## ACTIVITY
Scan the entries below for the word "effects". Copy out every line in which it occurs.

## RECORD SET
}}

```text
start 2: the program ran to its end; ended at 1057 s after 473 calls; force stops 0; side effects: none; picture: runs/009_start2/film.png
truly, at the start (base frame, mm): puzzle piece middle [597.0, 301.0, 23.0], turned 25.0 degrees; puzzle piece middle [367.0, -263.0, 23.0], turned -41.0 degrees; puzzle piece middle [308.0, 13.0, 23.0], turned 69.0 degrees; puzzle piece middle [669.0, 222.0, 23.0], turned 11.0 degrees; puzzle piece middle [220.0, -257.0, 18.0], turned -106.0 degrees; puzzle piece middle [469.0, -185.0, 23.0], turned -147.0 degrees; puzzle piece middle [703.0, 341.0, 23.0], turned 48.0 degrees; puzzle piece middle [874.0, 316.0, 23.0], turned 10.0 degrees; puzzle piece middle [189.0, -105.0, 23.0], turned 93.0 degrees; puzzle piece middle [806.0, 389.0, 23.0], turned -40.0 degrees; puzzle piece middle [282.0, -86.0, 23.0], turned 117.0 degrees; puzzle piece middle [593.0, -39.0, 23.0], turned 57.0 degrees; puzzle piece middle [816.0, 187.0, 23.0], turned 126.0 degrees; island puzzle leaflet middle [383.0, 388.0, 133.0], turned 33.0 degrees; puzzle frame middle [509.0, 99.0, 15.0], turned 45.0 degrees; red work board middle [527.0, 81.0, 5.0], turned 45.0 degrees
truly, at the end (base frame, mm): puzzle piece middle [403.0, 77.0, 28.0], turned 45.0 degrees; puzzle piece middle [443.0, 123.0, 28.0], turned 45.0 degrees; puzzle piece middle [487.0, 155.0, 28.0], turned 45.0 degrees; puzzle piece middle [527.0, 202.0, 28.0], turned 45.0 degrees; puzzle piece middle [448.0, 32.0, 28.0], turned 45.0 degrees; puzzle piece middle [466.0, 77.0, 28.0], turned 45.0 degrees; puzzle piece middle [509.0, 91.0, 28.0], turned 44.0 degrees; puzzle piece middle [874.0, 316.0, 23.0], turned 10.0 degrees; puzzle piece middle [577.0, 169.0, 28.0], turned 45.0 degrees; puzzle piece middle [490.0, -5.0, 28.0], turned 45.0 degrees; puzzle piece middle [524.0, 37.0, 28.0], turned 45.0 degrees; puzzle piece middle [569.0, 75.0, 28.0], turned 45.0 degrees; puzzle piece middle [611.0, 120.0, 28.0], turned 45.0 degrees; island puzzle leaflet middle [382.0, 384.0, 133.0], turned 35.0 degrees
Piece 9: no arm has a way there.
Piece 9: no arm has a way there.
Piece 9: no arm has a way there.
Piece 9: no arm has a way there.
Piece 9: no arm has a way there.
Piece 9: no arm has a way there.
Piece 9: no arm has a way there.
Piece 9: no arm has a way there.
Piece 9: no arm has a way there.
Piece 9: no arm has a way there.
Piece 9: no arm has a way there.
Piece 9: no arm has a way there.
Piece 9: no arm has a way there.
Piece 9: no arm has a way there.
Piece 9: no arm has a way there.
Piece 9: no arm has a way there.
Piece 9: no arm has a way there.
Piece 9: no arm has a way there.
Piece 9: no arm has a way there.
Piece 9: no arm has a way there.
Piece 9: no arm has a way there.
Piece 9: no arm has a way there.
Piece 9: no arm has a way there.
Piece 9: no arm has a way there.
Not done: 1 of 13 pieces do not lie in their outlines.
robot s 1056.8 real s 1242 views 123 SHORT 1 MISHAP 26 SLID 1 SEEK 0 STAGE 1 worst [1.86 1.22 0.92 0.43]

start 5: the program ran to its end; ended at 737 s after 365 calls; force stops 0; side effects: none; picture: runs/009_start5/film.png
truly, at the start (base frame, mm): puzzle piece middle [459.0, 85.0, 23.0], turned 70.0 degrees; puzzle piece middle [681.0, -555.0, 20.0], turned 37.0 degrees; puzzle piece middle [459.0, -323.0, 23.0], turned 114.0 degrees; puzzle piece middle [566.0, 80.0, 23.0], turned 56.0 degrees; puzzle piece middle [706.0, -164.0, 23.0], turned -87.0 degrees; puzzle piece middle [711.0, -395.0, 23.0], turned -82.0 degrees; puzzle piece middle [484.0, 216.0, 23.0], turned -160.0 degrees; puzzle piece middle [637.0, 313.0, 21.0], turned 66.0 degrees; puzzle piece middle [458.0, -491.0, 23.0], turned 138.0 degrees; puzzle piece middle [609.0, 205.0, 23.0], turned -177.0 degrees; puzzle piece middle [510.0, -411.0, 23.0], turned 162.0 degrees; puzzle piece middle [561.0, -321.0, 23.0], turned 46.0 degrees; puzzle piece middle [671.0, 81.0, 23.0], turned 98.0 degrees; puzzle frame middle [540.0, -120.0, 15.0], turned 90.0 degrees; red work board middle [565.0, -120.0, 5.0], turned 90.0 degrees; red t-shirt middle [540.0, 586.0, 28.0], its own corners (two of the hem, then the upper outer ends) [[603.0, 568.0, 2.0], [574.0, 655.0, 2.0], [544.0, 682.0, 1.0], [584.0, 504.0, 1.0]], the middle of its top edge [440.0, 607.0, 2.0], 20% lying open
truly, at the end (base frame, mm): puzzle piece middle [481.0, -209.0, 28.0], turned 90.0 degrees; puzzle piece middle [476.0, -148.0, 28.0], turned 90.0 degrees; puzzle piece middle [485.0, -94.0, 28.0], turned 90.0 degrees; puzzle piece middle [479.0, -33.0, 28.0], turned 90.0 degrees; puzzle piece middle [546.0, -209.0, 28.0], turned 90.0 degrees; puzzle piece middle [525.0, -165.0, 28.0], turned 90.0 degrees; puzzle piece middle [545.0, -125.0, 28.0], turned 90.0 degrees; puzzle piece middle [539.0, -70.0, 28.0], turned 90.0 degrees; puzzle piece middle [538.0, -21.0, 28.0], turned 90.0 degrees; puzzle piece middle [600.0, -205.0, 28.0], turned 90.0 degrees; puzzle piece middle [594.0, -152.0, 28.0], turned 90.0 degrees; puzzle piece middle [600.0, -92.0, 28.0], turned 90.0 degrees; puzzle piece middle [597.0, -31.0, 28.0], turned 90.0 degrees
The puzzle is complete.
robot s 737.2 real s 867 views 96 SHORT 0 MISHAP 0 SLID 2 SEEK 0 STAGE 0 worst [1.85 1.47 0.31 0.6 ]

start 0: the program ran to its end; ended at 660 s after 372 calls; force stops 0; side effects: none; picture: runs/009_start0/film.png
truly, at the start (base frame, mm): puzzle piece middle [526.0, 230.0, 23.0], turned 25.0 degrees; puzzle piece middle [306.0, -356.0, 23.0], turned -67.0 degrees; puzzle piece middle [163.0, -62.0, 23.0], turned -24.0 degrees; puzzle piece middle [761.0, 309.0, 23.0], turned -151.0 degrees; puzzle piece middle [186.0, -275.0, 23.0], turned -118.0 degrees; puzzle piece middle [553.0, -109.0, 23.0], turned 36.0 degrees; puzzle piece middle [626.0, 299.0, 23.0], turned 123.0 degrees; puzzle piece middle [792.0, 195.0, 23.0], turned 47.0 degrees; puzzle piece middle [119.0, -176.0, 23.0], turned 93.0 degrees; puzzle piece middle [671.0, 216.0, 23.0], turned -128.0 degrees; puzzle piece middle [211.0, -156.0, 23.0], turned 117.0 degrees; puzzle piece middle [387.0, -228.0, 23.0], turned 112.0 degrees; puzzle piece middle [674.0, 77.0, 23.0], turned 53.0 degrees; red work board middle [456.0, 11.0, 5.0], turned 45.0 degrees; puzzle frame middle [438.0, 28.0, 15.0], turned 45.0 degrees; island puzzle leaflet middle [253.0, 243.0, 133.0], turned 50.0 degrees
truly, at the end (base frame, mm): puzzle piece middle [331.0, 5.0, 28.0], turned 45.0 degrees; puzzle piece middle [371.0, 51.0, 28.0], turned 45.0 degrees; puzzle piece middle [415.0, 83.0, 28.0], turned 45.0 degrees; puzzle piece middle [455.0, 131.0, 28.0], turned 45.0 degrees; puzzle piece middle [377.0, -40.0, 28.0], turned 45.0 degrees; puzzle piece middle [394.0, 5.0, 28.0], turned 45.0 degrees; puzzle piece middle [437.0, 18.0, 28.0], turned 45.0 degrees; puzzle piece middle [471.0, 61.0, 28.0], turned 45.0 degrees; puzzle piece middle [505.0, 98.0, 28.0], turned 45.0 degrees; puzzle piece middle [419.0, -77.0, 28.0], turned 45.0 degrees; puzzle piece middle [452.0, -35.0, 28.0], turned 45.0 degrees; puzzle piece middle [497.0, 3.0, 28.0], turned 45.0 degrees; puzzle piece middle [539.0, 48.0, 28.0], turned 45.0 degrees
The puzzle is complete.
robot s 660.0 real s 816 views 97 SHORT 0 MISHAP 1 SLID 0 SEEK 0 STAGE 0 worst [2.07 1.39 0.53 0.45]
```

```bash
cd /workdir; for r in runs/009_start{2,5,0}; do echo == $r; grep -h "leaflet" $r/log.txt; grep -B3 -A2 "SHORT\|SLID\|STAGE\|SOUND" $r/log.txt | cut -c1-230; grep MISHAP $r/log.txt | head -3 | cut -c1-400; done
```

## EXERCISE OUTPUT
start 2: the program ran to its end; ended at 1057 s after 473 calls; force stops 0; side effects: none; picture: runs/009_start2/film.png
start 5: the program ran to its end; ended at 737 s after 365 calls; force stops 0; side effects: none; picture: runs/009_start5/film.png
start 0: the program ran to its end; ended at 660 s after 372 calls; force stops 0; side effects: none; picture: runs/009_start0/film.png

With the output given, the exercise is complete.